Plaintiff sued Defendant under FELA, which enables railroad employees to recover for injuries "resulting in whole or in part from the negligence" of the railroad or its agents." Campbell v. Nat'l R.R. Passenger Corp., 2008 WL 4367450, at *2 (N.D. Ill. 2008), citing 45 U.S.C. § 51. Because FELA is not a strict liability statute, plaintiffs still must prove the traditional common law elements of negligence, including: (1) foreseeability; (2) duty; (3) breach; and (4) causation. Williams v. Nat'l R.R. Passenger Corp., 161 F.3d 1058, 1062 (7th Cir. 1998); Fulk v. Ill. Cent. R.R. Co., 22 F.3d 120, 124 (7th Cir. 1994); Campbell, 2008 WL 4367450, at *2. "Critical to the FELA plaintiff's case is some evidence of a causal connection between the employer's negligence and the plaintiff's injury. Campbell, 2008 WL 4367450, at *3, citing Schmaltz v. Norfolk & W. Ry. Co., 896 F. Supp. 180, 182 (N.D. Ill. 1995). "[U]nless the connection is a kind that would be obvious to laymen, such as a broken leg from being struck by an automobile," expert testimony is required to establish the causal connection between the railroad's negligence and the injury at issue. Campbell, 2008 WL 4367450, at *3, quoting Schmaltz, 896 F. Supp. At 182.

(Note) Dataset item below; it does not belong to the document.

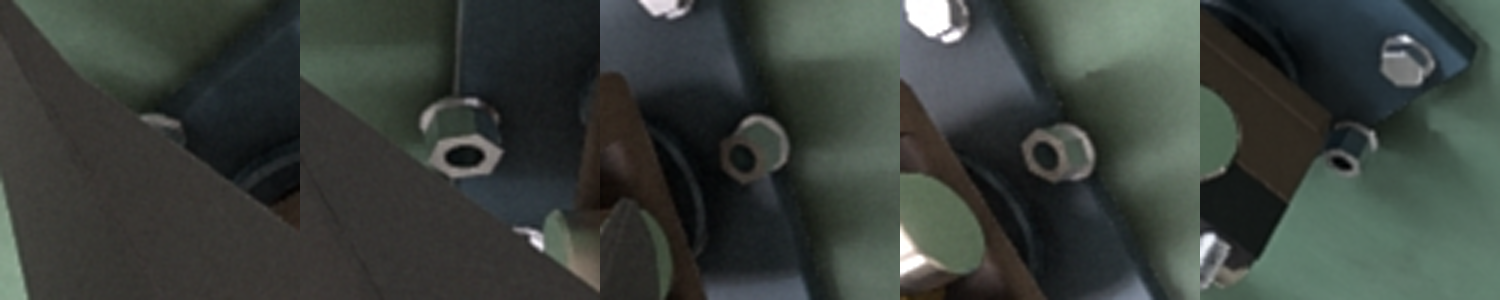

In this case, this court has ruled that Plaintiff's proffered expert testimony on the issue of causation is inadmissible. This court further concludes that the causal connection between Defendant's purported negligence and Plaintiff's alleged neck and back injuries are less than clear to a layman. See Campbell, 2008 WL 4367450, at *3. Therefore, because Plaintiff has failed to produce any admissible evidence to support a necessary element of his FELA claims, summary judgment is warranted. See Doty v. Ill. Cent. R. Co., 162 F.3d 460, 462-63 (7th Cir. 1998); Campbell, 2008 WL 4367450, at *4; Stasior, 19 F. Supp. 2d at 853; Zarecki, 914 F. Supp. at 1575; Schmaltz, 896 F. Supp. at 183.

III. REMAINING MOTIONS

Because this court has concluded that Defendant is entitled to judgment as a matter of law on Plaintiff's Complaint, this court does not need to consider Defendant's Motion for Partial Summary Judgment Regarding Ballast Claims (#31) or Defendant's Motions requesting a hearing regarding its Motions for Summary Judgment (#28, #33). Accordingly, these Motions are MOOT.

IT IS THEREFORE ORDERED THAT:

(1) Defendant's Motion to Bar Dr. Schoedinger and Dr. Dearnbarger from Giving Expert Causation Opinions (#29) is GRANTED.

(2) Defendant's Motion for Summary Judgment for Lack of Causation Evidence (#26) is GRANTED. Judgment is entered in favor of Defendant and against Plaintiff on Plaintiff's Complaint (#2).

(3) Based upon this ruling, the remaining motions filed by Defendant (#28, #31, #33) are MOOT.

(4) This case is terminated. The final pretrial conference scheduled on July 30, 2009, at 1:30 p.m. and the jury trial scheduled on August 24, 2009, at 9:00 a.m. are hereby VACATED.